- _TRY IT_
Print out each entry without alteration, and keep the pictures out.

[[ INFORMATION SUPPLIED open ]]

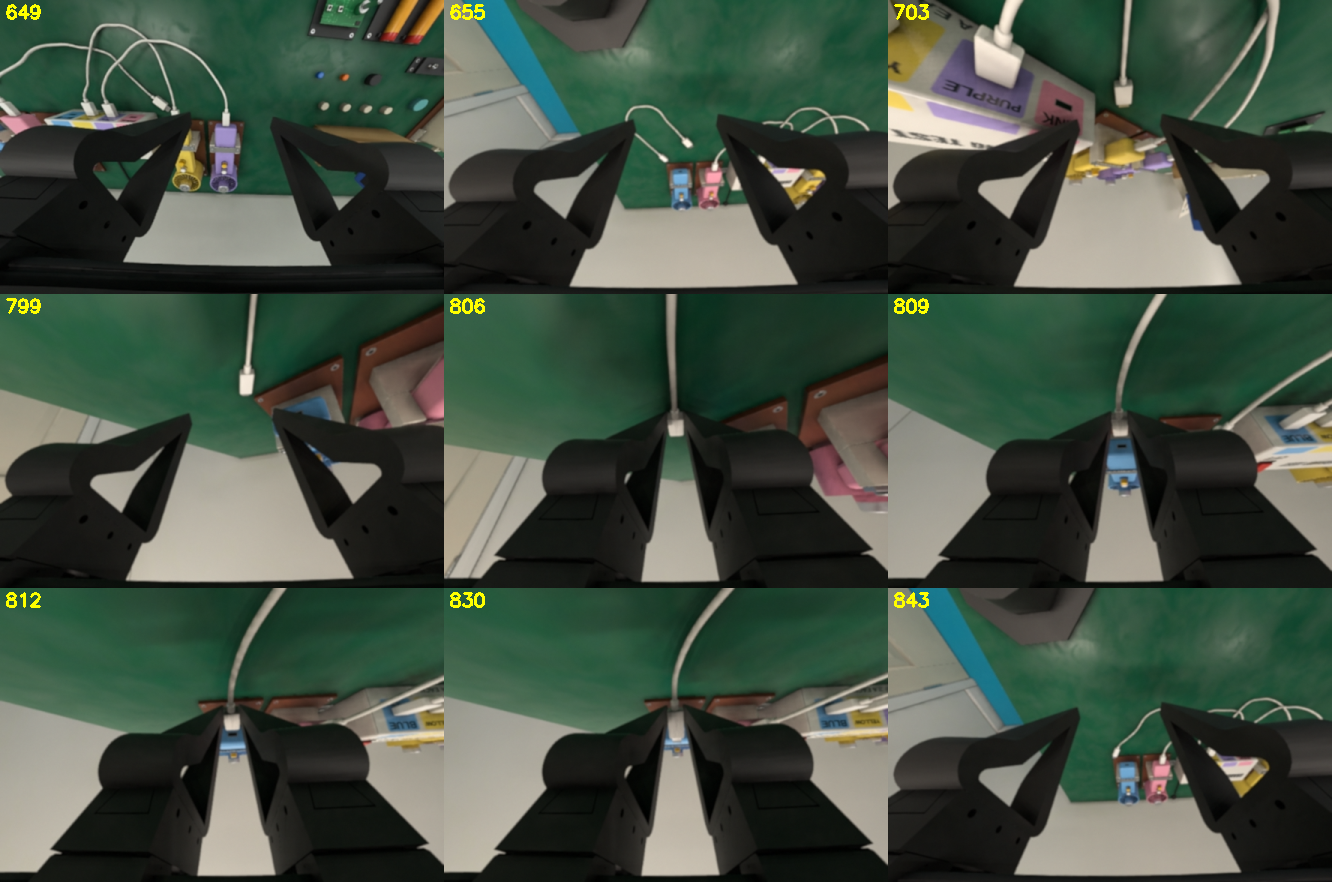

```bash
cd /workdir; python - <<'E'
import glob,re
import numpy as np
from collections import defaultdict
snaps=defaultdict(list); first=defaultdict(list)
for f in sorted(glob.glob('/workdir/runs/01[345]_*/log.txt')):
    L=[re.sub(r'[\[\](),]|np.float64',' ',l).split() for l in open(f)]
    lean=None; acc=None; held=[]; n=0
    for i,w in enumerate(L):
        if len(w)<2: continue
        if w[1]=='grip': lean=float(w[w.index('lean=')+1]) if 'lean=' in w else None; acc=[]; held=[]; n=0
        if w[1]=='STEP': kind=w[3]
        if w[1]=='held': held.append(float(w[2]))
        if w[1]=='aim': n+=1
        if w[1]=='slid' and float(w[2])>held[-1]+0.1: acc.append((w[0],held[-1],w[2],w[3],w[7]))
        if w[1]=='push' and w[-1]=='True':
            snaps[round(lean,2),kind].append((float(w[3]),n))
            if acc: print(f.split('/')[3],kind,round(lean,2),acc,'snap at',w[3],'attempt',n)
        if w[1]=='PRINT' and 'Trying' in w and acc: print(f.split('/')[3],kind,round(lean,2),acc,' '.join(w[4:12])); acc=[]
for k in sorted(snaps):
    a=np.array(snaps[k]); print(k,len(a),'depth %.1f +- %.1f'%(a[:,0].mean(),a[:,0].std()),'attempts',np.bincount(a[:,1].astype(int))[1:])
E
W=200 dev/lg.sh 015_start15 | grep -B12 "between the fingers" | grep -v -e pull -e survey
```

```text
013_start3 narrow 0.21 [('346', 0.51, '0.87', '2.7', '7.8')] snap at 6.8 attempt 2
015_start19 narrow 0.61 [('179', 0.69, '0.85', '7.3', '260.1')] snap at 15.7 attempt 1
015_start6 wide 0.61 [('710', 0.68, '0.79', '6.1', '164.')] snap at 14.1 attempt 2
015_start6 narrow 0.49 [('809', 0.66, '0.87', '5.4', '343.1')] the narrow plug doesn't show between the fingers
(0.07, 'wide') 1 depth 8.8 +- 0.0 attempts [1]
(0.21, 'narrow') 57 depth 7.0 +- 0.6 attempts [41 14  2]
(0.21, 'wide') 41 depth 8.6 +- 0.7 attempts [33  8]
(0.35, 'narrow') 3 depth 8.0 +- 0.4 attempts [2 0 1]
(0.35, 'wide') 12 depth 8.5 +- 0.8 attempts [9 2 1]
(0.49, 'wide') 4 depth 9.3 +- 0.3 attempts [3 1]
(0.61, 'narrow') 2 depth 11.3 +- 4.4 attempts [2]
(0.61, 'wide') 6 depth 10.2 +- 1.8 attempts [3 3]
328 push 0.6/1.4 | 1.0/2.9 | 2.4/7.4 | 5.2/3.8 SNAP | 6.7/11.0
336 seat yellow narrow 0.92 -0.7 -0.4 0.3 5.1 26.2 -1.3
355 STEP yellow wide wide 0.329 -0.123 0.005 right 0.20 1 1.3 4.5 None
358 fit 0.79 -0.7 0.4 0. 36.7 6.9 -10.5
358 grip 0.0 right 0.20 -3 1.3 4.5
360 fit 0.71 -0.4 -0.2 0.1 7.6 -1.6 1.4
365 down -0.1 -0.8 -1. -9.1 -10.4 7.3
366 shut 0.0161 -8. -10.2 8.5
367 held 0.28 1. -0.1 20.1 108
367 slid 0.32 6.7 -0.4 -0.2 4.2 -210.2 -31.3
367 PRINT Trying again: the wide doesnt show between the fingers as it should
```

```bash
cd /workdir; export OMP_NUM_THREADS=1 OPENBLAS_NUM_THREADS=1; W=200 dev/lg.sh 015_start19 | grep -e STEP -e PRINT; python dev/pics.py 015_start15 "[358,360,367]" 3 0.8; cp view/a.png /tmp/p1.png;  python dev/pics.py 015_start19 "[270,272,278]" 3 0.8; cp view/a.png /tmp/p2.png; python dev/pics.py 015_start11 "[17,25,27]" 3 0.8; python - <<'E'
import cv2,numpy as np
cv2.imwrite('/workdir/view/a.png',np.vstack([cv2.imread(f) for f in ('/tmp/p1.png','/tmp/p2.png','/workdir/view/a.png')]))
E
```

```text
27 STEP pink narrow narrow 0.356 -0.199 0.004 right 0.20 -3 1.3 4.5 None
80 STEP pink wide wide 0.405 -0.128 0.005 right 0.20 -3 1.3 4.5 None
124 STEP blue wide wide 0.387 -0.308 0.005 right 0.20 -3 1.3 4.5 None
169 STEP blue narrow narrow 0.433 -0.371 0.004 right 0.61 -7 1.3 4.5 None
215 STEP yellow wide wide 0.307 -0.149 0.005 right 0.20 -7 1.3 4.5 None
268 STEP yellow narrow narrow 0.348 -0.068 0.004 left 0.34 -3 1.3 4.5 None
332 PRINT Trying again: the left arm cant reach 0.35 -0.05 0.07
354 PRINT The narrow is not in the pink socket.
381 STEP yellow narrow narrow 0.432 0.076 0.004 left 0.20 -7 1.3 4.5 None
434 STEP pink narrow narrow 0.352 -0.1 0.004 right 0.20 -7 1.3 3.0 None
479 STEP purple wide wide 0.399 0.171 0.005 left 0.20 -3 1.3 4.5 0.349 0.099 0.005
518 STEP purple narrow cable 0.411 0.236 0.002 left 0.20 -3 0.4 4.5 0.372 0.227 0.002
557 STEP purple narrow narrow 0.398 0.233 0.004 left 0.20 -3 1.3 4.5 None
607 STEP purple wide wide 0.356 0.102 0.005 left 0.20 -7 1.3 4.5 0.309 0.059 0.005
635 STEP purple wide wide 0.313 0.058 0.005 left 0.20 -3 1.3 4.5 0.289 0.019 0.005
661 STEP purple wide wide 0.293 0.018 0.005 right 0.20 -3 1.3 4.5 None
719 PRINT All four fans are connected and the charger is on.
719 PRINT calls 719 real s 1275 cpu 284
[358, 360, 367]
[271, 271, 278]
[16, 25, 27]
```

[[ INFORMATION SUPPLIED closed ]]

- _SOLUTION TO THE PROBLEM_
```bash
cd /workdir; python - <<'E'
import glob,re
import numpy as np
from collections import defaultdict
snaps=defaultdict(list); first=defaultdict(list)
for f in sorted(glob.glob('/workdir/runs/01[345]_*/log.txt')):
    L=[re.sub(r'[\[\](),]|np.float64',' ',l).split() for l in open(f)]
    lean=None; acc=None; held=[]; n=0
    for i,w in enumerate(L):
        if len(w)<2: continue
        if w[1]=='grip': lean=float(w[w.index('lean=')+1]) if 'lean=' in w else None; acc=[]; held=[]; n=0
        if w[1]=='STEP': kind=w[3]
        if w[1]=='held': held.append(float(w[2]))
        if w[1]=='aim': n+=1
        if w[1]=='slid' and float(w[2])>held[-1]+0.1: acc.append((w[0],held[-1],w[2],w[3],w[7]))
        if w[1]=='push' and w[-1]=='True':
            snaps[round(lean,2),kind].append((float(w[3]),n))
            if acc: print(f.split('/')[3],kind,round(lean,2),acc,'snap at',w[3],'attempt',n)
        if w[1]=='PRINT' and 'Trying' in w and acc: print(f.split('/')[3],kind,round(lean,2),acc,' '.join(w[4:12])); acc=[]
for k in sorted(snaps):
    a=np.array(snaps[k]); print(k,len(a),'depth %.1f +- %.1f'%(a[:,0].mean(),a[:,0].std()),'attempts',np.bincount(a[:,1].astype(int))[1:])
E
W=200 dev/lg.sh 015_start15 | grep -B12 "between the fingers" | grep -v -e pull -e survey
```

```text
013_start3 narrow 0.21 [('346', 0.51, '0.87', '2.7', '7.8')] snap at 6.8 attempt 2
015_start19 narrow 0.61 [('179', 0.69, '0.85', '7.3', '260.1')] snap at 15.7 attempt 1
015_start6 wide 0.61 [('710', 0.68, '0.79', '6.1', '164.')] snap at 14.1 attempt 2
015_start6 narrow 0.49 [('809', 0.66, '0.87', '5.4', '343.1')] the narrow plug doesn't show between the fingers
(0.07, 'wide') 1 depth 8.8 +- 0.0 attempts [1]
(0.21, 'narrow') 57 depth 7.0 +- 0.6 attempts [41 14  2]
(0.21, 'wide') 41 depth 8.6 +- 0.7 attempts [33  8]
(0.35, 'narrow') 3 depth 8.0 +- 0.4 attempts [2 0 1]
(0.35, 'wide') 12 depth 8.5 +- 0.8 attempts [9 2 1]
(0.49, 'wide') 4 depth 9.3 +- 0.3 attempts [3 1]
(0.61, 'narrow') 2 depth 11.3 +- 4.4 attempts [2]
(0.61, 'wide') 6 depth 10.2 +- 1.8 attempts [3 3]
328 push 0.6/1.4 | 1.0/2.9 | 2.4/7.4 | 5.2/3.8 SNAP | 6.7/11.0
336 seat yellow narrow 0.92 -0.7 -0.4 0.3 5.1 26.2 -1.3
355 STEP yellow wide wide 0.329 -0.123 0.005 right 0.20 1 1.3 4.5 None
358 fit 0.79 -0.7 0.4 0. 36.7 6.9 -10.5
358 grip 0.0 right 0.20 -3 1.3 4.5
360 fit 0.71 -0.4 -0.2 0.1 7.6 -1.6 1.4
365 down -0.1 -0.8 -1. -9.1 -10.4 7.3
366 shut 0.0161 -8. -10.2 8.5
367 held 0.28 1. -0.1 20.1 108
367 slid 0.32 6.7 -0.4 -0.2 4.2 -210.2 -31.3
367 PRINT Trying again: the wide doesnt show between the fingers as it should
```

```bash
cd /workdir; export OMP_NUM_THREADS=1 OPENBLAS_NUM_THREADS=1; W=200 dev/lg.sh 015_start19 | grep -e STEP -e PRINT; python dev/pics.py 015_start15 "[358,360,367]" 3 0.8; cp view/a.png /tmp/p1.png;  python dev/pics.py 015_start19 "[270,272,278]" 3 0.8; cp view/a.png /tmp/p2.png; python dev/pics.py 015_start11 "[17,25,27]" 3 0.8; python - <<'E'
import cv2,numpy as np
cv2.imwrite('/workdir/view/a.png',np.vstack([cv2.imread(f) for f in ('/tmp/p1.png','/tmp/p2.png','/workdir/view/a.png')]))
E
```

```text
27 STEP pink narrow narrow 0.356 -0.199 0.004 right 0.20 -3 1.3 4.5 None
80 STEP pink wide wide 0.405 -0.128 0.005 right 0.20 -3 1.3 4.5 None
124 STEP blue wide wide 0.387 -0.308 0.005 right 0.20 -3 1.3 4.5 None
169 STEP blue narrow narrow 0.433 -0.371 0.004 right 0.61 -7 1.3 4.5 None
215 STEP yellow wide wide 0.307 -0.149 0.005 right 0.20 -7 1.3 4.5 None
268 STEP yellow narrow narrow 0.348 -0.068 0.004 left 0.34 -3 1.3 4.5 None
332 PRINT Trying again: the left arm cant reach 0.35 -0.05 0.07
354 PRINT The narrow is not in the pink socket.
381 STEP yellow narrow narrow 0.432 0.076 0.004 left 0.20 -7 1.3 4.5 None
434 STEP pink narrow narrow 0.352 -0.1 0.004 right 0.20 -7 1.3 3.0 None
479 STEP purple wide wide 0.399 0.171 0.005 left 0.20 -3 1.3 4.5 0.349 0.099 0.005
518 STEP purple narrow cable 0.411 0.236 0.002 left 0.20 -3 0.4 4.5 0.372 0.227 0.002
557 STEP purple narrow narrow 0.398 0.233 0.004 left 0.20 -3 1.3 4.5 None
607 STEP purple wide wide 0.356 0.102 0.005 left 0.20 -7 1.3 4.5 0.309 0.059 0.005
635 STEP purple wide wide 0.313 0.058 0.005 left 0.20 -3 1.3 4.5 0.289 0.019 0.005
661 STEP purple wide wide 0.293 0.018 0.005 right 0.20 -3 1.3 4.5 None
719 PRINT All four fans are connected and the charger is on.
719 PRINT calls 719 real s 1275 cpu 284
[358, 360, 367]
[271, 271, 278]
[16, 25, 27]
```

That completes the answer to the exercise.